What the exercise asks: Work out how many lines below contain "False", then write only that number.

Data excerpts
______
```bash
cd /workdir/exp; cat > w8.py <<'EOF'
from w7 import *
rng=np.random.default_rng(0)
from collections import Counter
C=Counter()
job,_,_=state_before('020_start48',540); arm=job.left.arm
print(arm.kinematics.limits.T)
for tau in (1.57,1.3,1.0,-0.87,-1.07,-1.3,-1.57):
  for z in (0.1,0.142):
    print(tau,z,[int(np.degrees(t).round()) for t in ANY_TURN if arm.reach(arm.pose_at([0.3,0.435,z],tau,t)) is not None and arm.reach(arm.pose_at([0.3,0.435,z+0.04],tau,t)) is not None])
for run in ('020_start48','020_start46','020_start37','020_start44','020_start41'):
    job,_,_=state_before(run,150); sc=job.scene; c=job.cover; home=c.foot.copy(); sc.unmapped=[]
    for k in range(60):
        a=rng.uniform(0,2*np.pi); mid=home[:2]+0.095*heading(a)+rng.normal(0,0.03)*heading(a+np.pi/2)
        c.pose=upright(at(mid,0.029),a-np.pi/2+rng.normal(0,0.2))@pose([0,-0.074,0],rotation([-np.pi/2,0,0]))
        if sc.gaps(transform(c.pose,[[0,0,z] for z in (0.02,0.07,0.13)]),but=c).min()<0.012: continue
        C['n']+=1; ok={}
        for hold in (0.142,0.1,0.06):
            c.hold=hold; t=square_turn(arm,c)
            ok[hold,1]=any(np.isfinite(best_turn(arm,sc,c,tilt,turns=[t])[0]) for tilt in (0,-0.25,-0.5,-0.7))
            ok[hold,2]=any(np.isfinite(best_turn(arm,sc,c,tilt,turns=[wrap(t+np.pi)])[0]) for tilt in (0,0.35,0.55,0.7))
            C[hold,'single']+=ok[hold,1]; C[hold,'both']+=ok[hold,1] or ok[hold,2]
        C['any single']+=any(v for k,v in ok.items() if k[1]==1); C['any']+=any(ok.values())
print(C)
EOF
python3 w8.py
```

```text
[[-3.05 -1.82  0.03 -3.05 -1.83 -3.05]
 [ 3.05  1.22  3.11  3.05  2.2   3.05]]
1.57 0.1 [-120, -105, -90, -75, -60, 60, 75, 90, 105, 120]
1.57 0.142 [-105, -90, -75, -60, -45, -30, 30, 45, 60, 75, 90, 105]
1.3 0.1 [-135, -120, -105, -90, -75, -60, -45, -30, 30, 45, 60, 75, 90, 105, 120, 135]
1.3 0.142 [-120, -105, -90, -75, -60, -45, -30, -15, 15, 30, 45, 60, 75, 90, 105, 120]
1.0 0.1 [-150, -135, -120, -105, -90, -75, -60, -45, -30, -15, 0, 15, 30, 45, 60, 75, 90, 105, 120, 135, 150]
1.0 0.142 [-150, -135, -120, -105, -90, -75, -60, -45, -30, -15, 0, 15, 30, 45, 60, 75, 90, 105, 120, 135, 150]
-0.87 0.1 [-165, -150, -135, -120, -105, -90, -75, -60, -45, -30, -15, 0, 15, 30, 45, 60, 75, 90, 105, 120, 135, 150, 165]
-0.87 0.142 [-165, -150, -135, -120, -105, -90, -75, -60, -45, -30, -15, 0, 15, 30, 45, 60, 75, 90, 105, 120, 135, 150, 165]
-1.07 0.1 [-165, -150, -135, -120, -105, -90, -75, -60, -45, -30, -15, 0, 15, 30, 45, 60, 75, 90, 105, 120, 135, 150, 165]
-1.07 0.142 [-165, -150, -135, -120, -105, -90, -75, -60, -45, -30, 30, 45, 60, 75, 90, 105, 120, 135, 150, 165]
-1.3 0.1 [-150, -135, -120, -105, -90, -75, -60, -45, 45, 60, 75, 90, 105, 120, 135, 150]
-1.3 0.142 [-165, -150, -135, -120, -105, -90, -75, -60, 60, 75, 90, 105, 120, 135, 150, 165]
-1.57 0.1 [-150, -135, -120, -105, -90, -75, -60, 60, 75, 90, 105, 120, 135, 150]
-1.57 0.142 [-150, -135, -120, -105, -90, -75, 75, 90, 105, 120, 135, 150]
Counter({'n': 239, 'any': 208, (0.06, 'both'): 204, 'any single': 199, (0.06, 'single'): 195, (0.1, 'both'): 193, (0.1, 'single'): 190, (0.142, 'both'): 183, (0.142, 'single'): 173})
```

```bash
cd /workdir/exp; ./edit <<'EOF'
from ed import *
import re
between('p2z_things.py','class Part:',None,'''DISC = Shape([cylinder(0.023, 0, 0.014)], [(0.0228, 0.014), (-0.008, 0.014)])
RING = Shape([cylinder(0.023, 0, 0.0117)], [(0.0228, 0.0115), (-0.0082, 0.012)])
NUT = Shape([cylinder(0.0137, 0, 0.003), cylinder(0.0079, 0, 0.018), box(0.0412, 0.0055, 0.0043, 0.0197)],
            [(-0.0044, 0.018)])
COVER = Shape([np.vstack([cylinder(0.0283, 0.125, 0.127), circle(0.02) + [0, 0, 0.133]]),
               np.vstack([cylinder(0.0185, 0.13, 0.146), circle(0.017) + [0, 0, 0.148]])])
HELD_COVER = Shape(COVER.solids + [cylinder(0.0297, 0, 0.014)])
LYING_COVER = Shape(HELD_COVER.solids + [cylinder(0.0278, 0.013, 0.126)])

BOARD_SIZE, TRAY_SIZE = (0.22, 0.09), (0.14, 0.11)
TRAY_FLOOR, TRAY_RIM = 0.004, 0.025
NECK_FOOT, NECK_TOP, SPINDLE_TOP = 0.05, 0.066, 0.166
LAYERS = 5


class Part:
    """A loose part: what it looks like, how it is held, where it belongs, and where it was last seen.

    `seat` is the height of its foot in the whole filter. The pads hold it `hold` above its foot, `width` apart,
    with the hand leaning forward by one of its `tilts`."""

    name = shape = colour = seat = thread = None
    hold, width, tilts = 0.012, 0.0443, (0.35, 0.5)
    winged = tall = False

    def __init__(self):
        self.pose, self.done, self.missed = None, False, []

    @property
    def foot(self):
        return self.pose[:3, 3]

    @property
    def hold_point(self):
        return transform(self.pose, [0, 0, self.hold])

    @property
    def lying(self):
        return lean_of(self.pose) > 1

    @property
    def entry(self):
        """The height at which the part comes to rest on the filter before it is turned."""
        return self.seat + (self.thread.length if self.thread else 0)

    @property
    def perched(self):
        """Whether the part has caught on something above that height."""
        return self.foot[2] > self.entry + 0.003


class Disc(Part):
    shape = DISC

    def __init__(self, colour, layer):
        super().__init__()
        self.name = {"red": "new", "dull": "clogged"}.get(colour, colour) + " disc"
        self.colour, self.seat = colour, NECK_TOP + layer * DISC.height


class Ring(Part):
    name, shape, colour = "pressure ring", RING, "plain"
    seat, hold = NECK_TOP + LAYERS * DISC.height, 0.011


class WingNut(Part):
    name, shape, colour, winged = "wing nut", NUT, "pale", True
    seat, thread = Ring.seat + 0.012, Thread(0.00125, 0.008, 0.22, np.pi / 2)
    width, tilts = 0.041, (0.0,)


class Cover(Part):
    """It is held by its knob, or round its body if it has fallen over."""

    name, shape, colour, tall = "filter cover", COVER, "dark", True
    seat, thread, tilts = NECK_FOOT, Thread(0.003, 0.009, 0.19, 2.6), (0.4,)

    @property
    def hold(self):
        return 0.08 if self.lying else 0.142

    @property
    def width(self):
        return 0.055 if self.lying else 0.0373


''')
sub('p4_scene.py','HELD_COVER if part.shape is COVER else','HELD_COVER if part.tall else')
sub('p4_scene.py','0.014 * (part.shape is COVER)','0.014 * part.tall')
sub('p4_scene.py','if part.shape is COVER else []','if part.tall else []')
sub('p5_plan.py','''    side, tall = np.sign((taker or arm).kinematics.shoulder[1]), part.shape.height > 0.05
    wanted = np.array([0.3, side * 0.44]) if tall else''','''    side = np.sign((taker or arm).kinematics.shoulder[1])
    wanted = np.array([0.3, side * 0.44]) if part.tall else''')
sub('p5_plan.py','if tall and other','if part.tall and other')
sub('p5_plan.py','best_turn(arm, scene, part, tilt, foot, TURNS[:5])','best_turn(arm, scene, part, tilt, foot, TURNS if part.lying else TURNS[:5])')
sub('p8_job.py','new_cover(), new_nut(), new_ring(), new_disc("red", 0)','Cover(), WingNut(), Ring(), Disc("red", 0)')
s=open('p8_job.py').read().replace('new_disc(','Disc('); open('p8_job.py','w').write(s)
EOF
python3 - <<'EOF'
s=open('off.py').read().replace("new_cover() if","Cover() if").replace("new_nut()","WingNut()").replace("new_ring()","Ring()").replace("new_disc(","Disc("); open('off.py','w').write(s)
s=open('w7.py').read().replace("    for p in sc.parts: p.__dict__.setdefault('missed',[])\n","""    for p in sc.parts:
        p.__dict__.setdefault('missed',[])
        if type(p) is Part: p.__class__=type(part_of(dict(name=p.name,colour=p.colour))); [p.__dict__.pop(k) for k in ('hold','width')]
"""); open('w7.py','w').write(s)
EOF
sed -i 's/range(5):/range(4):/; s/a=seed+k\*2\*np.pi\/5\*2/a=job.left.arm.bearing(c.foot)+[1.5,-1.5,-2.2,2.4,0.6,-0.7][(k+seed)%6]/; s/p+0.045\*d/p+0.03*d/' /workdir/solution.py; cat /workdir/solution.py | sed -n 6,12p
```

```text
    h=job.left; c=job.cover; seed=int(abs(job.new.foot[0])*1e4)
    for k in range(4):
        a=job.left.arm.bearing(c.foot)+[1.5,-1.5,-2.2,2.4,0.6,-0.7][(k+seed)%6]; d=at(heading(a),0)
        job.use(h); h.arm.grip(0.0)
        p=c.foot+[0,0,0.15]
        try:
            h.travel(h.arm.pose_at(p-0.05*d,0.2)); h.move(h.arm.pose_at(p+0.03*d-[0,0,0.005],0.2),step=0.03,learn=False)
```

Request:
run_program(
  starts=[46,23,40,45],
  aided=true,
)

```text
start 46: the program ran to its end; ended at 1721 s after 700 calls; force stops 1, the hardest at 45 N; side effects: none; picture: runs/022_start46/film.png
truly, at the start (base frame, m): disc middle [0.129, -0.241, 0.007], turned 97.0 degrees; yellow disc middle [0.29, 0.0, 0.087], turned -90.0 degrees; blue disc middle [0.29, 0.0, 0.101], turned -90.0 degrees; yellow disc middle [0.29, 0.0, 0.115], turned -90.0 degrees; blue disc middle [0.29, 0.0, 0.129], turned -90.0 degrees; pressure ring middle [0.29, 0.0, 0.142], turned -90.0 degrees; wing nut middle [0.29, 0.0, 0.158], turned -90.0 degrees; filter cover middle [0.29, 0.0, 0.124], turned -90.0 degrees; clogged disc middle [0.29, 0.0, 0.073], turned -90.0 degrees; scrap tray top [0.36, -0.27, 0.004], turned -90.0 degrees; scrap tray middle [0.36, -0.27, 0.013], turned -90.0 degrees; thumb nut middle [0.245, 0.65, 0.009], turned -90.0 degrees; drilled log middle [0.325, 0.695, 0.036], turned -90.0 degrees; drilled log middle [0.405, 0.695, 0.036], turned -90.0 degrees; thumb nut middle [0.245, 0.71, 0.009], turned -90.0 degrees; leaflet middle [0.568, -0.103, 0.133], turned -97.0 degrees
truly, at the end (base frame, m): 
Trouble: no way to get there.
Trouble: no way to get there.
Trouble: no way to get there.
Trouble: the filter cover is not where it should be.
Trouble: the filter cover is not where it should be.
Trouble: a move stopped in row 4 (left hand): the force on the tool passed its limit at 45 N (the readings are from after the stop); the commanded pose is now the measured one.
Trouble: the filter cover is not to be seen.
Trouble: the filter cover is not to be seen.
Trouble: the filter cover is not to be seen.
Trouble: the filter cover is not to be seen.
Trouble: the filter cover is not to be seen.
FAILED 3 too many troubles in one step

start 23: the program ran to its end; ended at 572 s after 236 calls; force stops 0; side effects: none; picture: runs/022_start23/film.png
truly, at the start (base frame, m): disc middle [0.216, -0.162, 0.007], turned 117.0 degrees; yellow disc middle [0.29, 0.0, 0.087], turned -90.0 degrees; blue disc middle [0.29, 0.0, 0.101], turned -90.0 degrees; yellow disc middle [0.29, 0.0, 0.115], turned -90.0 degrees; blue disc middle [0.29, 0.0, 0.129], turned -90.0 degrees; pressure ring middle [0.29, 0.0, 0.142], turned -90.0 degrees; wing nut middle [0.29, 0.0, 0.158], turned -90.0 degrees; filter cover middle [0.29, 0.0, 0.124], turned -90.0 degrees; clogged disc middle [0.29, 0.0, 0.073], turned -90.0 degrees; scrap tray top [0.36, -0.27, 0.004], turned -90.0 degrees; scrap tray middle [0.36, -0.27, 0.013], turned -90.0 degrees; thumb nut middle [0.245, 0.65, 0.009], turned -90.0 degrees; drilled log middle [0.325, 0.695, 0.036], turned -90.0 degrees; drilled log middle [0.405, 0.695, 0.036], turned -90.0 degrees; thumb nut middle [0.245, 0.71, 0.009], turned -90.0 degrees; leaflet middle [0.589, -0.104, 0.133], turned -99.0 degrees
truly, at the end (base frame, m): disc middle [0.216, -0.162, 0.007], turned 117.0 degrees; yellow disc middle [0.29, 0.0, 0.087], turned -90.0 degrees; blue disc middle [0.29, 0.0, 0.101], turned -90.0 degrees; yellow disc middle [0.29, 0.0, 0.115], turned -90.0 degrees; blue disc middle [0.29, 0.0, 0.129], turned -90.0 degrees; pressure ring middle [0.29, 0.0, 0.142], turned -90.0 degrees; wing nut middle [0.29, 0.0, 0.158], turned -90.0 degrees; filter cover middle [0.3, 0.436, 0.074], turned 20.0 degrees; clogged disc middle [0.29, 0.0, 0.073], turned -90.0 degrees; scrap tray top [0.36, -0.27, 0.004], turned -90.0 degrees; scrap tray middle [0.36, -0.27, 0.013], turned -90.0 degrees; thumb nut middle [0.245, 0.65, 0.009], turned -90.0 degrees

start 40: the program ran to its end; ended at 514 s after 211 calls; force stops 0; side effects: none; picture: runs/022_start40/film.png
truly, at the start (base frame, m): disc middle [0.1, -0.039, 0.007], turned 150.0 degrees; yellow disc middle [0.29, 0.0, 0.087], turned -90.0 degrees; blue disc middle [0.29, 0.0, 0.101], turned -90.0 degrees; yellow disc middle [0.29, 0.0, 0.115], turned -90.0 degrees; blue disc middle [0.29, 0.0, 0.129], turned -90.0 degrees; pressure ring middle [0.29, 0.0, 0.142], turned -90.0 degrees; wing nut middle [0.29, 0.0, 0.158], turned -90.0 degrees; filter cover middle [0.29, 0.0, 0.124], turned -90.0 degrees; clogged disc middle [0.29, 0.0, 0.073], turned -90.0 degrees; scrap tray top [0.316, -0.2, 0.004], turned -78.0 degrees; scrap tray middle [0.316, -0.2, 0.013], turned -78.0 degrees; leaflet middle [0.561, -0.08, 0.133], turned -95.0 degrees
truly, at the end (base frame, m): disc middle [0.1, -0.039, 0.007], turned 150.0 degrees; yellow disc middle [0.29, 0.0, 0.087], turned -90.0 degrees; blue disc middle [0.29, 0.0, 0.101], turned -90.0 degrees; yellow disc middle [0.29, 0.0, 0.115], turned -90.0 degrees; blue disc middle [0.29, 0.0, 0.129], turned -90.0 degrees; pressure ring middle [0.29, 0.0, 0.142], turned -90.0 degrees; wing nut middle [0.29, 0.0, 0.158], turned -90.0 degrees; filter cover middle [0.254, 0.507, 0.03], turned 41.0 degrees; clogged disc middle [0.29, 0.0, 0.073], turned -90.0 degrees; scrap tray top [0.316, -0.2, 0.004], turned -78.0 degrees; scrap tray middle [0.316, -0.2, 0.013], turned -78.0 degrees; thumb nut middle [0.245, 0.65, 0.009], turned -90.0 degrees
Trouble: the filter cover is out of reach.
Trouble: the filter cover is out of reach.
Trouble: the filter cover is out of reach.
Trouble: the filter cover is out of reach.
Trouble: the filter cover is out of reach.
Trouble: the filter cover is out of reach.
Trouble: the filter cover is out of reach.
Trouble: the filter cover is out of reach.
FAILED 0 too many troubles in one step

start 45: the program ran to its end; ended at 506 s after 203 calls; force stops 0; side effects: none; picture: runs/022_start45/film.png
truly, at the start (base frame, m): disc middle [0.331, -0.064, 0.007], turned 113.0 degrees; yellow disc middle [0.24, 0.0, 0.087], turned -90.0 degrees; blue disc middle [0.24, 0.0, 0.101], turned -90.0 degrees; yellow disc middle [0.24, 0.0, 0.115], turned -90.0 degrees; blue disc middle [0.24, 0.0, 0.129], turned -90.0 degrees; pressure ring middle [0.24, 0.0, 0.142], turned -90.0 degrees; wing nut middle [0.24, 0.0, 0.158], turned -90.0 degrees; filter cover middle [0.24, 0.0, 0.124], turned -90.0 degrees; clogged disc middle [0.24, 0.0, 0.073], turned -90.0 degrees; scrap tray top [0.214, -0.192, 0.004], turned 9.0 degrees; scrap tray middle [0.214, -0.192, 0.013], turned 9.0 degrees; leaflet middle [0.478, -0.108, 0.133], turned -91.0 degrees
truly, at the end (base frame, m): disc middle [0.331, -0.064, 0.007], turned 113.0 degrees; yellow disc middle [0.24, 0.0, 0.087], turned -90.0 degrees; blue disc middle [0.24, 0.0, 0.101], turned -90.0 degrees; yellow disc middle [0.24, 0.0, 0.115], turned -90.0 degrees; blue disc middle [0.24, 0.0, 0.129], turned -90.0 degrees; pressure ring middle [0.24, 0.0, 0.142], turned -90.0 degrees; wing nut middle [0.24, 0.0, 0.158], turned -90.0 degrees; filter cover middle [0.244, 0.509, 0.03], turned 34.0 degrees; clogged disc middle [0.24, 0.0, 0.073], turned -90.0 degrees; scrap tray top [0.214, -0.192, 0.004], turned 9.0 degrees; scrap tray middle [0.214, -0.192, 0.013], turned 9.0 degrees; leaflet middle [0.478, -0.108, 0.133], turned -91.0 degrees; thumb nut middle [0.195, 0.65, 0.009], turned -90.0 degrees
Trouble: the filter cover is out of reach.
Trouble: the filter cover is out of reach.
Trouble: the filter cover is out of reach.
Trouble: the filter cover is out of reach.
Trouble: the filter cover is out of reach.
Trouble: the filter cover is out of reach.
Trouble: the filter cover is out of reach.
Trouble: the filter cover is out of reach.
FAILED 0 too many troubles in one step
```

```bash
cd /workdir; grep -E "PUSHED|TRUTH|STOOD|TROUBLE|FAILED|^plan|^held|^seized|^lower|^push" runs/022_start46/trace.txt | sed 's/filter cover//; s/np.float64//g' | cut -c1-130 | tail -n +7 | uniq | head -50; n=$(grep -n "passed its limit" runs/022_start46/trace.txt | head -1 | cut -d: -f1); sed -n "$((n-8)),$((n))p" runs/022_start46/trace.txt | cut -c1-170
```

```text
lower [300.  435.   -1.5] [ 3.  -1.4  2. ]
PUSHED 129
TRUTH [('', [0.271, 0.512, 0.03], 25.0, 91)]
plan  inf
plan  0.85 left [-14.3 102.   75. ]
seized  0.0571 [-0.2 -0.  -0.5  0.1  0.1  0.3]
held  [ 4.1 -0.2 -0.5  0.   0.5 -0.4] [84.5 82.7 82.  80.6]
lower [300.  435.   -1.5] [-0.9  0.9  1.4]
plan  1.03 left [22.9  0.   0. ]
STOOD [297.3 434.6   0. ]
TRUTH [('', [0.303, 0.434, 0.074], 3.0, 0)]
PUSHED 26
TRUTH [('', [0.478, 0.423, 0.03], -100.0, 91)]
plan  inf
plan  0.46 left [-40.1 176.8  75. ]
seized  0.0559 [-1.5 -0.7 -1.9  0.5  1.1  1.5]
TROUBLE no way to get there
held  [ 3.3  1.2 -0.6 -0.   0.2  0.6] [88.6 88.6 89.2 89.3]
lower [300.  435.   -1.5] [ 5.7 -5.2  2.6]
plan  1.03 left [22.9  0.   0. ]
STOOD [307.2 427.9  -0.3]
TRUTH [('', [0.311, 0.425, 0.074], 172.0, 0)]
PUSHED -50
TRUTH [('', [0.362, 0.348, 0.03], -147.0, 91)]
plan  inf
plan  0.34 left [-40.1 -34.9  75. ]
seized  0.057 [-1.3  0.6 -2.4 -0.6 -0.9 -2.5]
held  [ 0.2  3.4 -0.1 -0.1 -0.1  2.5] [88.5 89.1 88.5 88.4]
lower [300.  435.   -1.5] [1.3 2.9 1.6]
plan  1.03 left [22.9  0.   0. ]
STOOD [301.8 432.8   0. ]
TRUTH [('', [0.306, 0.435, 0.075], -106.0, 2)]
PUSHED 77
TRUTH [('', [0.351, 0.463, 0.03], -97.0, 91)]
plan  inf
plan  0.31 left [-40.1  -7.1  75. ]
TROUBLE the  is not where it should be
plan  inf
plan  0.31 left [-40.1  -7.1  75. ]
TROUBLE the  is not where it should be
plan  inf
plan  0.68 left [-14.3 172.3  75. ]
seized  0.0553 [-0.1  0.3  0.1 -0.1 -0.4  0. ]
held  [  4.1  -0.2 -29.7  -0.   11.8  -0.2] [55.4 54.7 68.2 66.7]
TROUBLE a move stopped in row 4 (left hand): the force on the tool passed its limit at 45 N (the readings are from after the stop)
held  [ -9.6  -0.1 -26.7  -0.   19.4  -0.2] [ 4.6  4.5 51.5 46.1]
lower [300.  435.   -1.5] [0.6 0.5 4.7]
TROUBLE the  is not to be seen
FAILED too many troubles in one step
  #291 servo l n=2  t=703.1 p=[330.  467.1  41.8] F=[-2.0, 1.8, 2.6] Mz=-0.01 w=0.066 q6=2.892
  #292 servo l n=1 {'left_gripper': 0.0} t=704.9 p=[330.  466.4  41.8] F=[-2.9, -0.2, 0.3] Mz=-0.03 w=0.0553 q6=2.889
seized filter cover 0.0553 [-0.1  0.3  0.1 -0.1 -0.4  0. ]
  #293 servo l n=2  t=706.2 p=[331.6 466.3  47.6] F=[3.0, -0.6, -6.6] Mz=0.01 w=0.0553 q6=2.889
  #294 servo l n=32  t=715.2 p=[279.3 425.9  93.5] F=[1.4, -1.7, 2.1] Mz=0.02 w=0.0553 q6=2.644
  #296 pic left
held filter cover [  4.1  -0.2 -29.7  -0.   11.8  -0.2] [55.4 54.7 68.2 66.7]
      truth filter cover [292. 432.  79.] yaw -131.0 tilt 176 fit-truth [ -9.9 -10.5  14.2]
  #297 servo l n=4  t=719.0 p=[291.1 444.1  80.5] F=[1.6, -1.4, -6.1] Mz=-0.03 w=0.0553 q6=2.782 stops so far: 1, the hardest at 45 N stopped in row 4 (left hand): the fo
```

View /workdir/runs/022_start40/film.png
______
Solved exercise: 3